Elden Ring: Shadow of the Erdtree proves that when you like someone you really forgive them everything

Elden Ring Shadow of the Erdtree's Steam Rating Is Rising Fans Say They're Not Listening to Critics

Elden Ring: Shadow of the Erdtree proves that when you like someone you really forgive them everything

Elden Ring: Shadow of the Erdtree seems to be the practical demonstration that sympathy is a fundamental factor for success.

Likability is fundamental in determining the success or otherwise of a person, a product or a work of art. Think of poor Van Gogh, who obtained posthumous recognition thanks to the contents of the letters sent to his brother Theo, made public by his sister-in-law. Now he is the most popular painter in the world, but when he was still breathing, very few appreciated him, gruff and grumpy as he was. In the world of video games exactly the same thing happens and on multiple levels. This is demonstrated by Elden Ring: Shadow of the Erdtree, which forgives many defects that in other games, I’m not saying would have been disastrous, but at least seen as problematic.

The eyes of faith

Let’s take the user interface, not really functional (to put it mildly), or the fluidity issue on PC . Here, a game whose uncertain fluidity would make sense to criticize, because it requires extreme precision in the execution of offensive and defensive moves, does not create much debate, where elsewhere the same has been complained about for games in which having 30 or 60 Fps little or nothing changes.

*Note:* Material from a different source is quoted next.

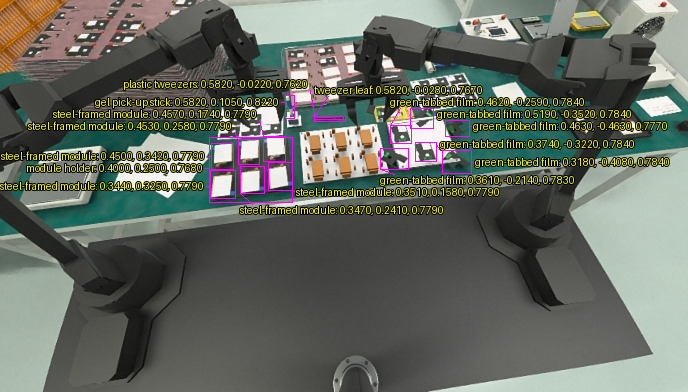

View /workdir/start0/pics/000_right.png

Elden Ring: Shadow of the Erdtree – Launch Trailer

Even the much loved difficulty is becoming a problem for some , because by dint of raising the bar one ends up exceeding that limit which is considered acceptable even by many players who perhaps had few problems with the base game, especially if to improve the level of challenge is resorted to small mistakes, which end up generating great frustration.

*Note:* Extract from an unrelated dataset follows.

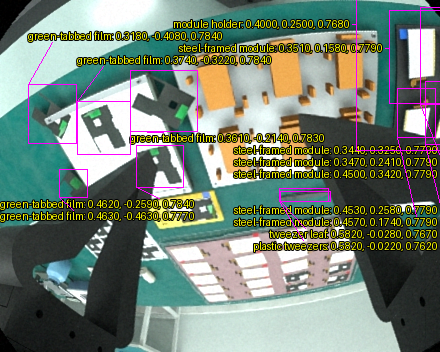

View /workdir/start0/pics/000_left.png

Flow is flow, after all, and somehow you have to consider it even if you are FromSoftware and even if your players are highly motivated, otherwise you end up making them spend €40 on an expansion that they end up hating, because they can’t play after you. Consider that we are not talking about casual players, but about people who have advanced far enough in Elden Ring to kill a very tough boss to access the contents of the expansion.

The problem with FromSoftware’s games is that they are often viewed through the eyes of the faithful, so to speak. Many consider them to be initiation tests, almost a post-modern expression of tribal virility, so much so that one of the strengths of these games is their extremely social nature, that is, they encourage the diffusion of videos and images that create a real mythology linked to the experience offered, external to the game itself, with heroes like LetMeSoloHer, priests like Miyazaki and many bards who all play the same ballad.

Elden Ring: Shadow of the Erdtree proves that when you like someone you really forgive them everything

A character is about to throw a spear at a monster
A character is about to throw a spear at a monster

With this I don’t mean to say that it’s bad or good, I’m certainly not reviewing it, but only that at a certain point reading the user comments on Steam appears to be a really obvious discord with the general discourse that has accompanied Shadow of the Erdtree in recent months , until the moment of exit. As mentioned, the question I ask myself is very simple: if FromSoftware hadn’t been a “nice” software house, would there have been all this goodwill towards it even in the face of certain problems? Or are we talking about minor problems to which we can turn a blind eye?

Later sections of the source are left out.